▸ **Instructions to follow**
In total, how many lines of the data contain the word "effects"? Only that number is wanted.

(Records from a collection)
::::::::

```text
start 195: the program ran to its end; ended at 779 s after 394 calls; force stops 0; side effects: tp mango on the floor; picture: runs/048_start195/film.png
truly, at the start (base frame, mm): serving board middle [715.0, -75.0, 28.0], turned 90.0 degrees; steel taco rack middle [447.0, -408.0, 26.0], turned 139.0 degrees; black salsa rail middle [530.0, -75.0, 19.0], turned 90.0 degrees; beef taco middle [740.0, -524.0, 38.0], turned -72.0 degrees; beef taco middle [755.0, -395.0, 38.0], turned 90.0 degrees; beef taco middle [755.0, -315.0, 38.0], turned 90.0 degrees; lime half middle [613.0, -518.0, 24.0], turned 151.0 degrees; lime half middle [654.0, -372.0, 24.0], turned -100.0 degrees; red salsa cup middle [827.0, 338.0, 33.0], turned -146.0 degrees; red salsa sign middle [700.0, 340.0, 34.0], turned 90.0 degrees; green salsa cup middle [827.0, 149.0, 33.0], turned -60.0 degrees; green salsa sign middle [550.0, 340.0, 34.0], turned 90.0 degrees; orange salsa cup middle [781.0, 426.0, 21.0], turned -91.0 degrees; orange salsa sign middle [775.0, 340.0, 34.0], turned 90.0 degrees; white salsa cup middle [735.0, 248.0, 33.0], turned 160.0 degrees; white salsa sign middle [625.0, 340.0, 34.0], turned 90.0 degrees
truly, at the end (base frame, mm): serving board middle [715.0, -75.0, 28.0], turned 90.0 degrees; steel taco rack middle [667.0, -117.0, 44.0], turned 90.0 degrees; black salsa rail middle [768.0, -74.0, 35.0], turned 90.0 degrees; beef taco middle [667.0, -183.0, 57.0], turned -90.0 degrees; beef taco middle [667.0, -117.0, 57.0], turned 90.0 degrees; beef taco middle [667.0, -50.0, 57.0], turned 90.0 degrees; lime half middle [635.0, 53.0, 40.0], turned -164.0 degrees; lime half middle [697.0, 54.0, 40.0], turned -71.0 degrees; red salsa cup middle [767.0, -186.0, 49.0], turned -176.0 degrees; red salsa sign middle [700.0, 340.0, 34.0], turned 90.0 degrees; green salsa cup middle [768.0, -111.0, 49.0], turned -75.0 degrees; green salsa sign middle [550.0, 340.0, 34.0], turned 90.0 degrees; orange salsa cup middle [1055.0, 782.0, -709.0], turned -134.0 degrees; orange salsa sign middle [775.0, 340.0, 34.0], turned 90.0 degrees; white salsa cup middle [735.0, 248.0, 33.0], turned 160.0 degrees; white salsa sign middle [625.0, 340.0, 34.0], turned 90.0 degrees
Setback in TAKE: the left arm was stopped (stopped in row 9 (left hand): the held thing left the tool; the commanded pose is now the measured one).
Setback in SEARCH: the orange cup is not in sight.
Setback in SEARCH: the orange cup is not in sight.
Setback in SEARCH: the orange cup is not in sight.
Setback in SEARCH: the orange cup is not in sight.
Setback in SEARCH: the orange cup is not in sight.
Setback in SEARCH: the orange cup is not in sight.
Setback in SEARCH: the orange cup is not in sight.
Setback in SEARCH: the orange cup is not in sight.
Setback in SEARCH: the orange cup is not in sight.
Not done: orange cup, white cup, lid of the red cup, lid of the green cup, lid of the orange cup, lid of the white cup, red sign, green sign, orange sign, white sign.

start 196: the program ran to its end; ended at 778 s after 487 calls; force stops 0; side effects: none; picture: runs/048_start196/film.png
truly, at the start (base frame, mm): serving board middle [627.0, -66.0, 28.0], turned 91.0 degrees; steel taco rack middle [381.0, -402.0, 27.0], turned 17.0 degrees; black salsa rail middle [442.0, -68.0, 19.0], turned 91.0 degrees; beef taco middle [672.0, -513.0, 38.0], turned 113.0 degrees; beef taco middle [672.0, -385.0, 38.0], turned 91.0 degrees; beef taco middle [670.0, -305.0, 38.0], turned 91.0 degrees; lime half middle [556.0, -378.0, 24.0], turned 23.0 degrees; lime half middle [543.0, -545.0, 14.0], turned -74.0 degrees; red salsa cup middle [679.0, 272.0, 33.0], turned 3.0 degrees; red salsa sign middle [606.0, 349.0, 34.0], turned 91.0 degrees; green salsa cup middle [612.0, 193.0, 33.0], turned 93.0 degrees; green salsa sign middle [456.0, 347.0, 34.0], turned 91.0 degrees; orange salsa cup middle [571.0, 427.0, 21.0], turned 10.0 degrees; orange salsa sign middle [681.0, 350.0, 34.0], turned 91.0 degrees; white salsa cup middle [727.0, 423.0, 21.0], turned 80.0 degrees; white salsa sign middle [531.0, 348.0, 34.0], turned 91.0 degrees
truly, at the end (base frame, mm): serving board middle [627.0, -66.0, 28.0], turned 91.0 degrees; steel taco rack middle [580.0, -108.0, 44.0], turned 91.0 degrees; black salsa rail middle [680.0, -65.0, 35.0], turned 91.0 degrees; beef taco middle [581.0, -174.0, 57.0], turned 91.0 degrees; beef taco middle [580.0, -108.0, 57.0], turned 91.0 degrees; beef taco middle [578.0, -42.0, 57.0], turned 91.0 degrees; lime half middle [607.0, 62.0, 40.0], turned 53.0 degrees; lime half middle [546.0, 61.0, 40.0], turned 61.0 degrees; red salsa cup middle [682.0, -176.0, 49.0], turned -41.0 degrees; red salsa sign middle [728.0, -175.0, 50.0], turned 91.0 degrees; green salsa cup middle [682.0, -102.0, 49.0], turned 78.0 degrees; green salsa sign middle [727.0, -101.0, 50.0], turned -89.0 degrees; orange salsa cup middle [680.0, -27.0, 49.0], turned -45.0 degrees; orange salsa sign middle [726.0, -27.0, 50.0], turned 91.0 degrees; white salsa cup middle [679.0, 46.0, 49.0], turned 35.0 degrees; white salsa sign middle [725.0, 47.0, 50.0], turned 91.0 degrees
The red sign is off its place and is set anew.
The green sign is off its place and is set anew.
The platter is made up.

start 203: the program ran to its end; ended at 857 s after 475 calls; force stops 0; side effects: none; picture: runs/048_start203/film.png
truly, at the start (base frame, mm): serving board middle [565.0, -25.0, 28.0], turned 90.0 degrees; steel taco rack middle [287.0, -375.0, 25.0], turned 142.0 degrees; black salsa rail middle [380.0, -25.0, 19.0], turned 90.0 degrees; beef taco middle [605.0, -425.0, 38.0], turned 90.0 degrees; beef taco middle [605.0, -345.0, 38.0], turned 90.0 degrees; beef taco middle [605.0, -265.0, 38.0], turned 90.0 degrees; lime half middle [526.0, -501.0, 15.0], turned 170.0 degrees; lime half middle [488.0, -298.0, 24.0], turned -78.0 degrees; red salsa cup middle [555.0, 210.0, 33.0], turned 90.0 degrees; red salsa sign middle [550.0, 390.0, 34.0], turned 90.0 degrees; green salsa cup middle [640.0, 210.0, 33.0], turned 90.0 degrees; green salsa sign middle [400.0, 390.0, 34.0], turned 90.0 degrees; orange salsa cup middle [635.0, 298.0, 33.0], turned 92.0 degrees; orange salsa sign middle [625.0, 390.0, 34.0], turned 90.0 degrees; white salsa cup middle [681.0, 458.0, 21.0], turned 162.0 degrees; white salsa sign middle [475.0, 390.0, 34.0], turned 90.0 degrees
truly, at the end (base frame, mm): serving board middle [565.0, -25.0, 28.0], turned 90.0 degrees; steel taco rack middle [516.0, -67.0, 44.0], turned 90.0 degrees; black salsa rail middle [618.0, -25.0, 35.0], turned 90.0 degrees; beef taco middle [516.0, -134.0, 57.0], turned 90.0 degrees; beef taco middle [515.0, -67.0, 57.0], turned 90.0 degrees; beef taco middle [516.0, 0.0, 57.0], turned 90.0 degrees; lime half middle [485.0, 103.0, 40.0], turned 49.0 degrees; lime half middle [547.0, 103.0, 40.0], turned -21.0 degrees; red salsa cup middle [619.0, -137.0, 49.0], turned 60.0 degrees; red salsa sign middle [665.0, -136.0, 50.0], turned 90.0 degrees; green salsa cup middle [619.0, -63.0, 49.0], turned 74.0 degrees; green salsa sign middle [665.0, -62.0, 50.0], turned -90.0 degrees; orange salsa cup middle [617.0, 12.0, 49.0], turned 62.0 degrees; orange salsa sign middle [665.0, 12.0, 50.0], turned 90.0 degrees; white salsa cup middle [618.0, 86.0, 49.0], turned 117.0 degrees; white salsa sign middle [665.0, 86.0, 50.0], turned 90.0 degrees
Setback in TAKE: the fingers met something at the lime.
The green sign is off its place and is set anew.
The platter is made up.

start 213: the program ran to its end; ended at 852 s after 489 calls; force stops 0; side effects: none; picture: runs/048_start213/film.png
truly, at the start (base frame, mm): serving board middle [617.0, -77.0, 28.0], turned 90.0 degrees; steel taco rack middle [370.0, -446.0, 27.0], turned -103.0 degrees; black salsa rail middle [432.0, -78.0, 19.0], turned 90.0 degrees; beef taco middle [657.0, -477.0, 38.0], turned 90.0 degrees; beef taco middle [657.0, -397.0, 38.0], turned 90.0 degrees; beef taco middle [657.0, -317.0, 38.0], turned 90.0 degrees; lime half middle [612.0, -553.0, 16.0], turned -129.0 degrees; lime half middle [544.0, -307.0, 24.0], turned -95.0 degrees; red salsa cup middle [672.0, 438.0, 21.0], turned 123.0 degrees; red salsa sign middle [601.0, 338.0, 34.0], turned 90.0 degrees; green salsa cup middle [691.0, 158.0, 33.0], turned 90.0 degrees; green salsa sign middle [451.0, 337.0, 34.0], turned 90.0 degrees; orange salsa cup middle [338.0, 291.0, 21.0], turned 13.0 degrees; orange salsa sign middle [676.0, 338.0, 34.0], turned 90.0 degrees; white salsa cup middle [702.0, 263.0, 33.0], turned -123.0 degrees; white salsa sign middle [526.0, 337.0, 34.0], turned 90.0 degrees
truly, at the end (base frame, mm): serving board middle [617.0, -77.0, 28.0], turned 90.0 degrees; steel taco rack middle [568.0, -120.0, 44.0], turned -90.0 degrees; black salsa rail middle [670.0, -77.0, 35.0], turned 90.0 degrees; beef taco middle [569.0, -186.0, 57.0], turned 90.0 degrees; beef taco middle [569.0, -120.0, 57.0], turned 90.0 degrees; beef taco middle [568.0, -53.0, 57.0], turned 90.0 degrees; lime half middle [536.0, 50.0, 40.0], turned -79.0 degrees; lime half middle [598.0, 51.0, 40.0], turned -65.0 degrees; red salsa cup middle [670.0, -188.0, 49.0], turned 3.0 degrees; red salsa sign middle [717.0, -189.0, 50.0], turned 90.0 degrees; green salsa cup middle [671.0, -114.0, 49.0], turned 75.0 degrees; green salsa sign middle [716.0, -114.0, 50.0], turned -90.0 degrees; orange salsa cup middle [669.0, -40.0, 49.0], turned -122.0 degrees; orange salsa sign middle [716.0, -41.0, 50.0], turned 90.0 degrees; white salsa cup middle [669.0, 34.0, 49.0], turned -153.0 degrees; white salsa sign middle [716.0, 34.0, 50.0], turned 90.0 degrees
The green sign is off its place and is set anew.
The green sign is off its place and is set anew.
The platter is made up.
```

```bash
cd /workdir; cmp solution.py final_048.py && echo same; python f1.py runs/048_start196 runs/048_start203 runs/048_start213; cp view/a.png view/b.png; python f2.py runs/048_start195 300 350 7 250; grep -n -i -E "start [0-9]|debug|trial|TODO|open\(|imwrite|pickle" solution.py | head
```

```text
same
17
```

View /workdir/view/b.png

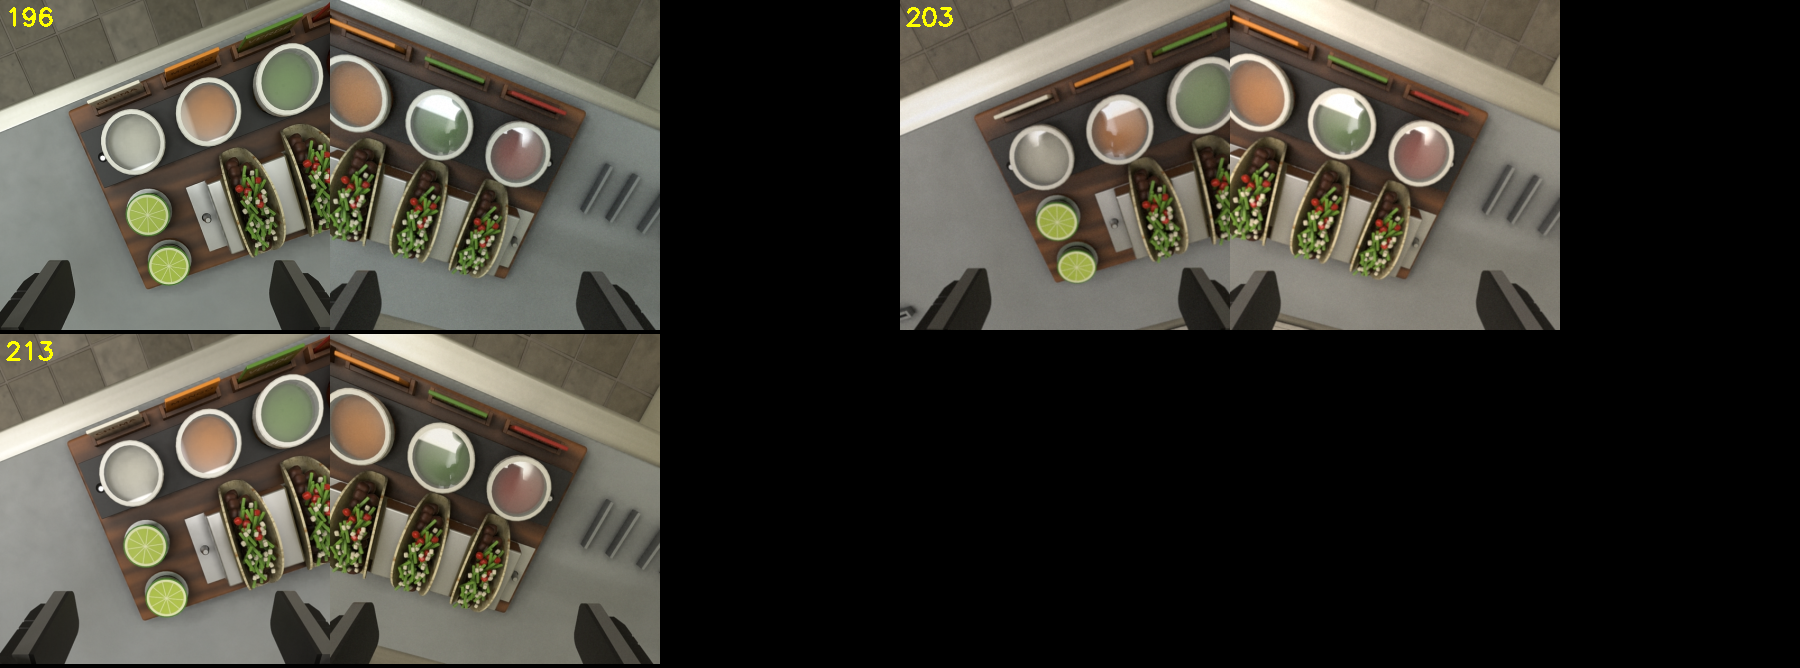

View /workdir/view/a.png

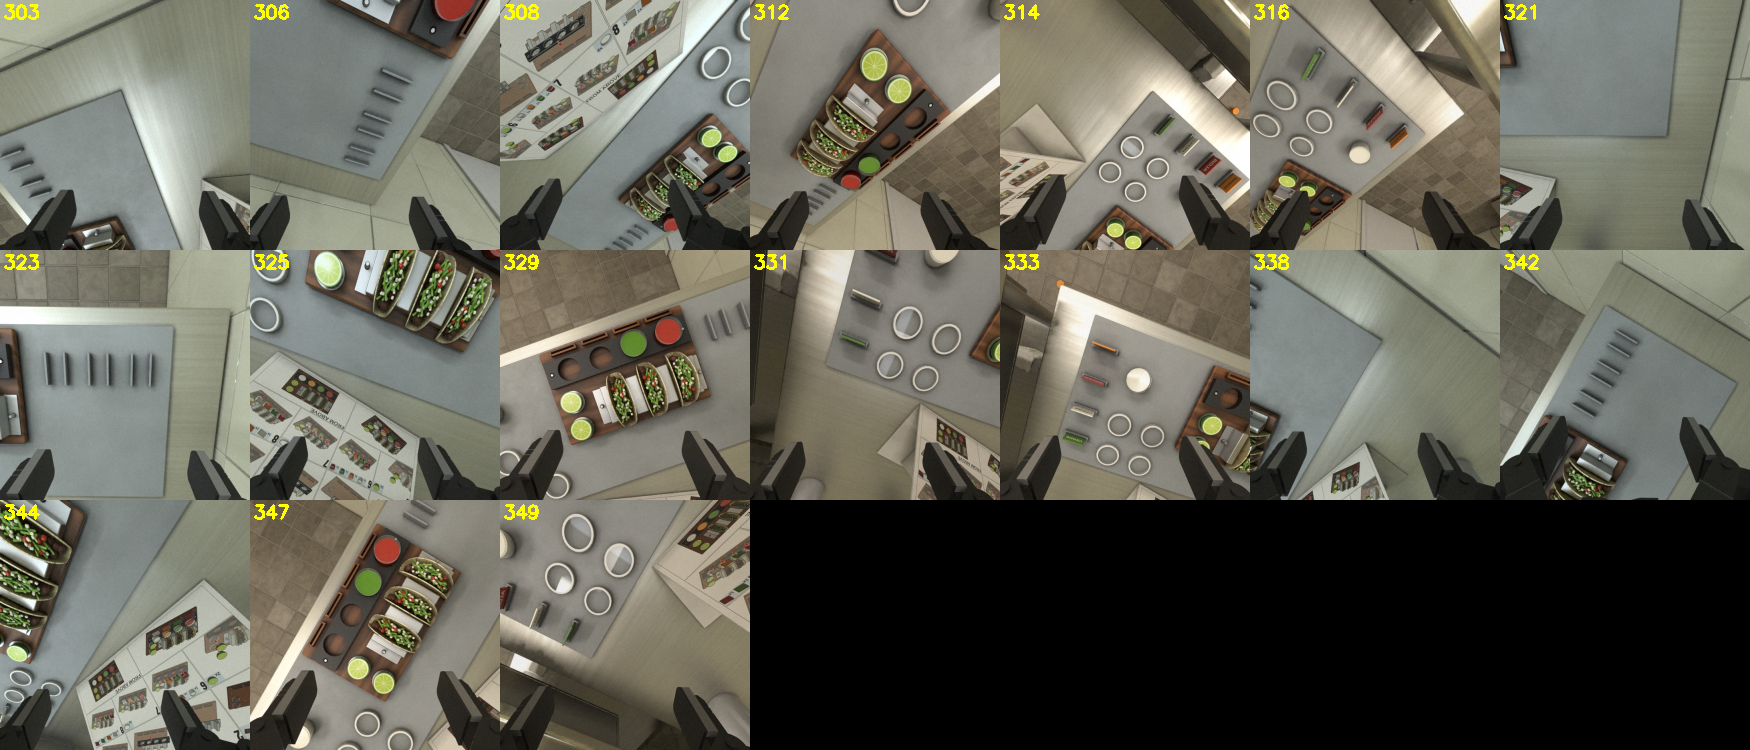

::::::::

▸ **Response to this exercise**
4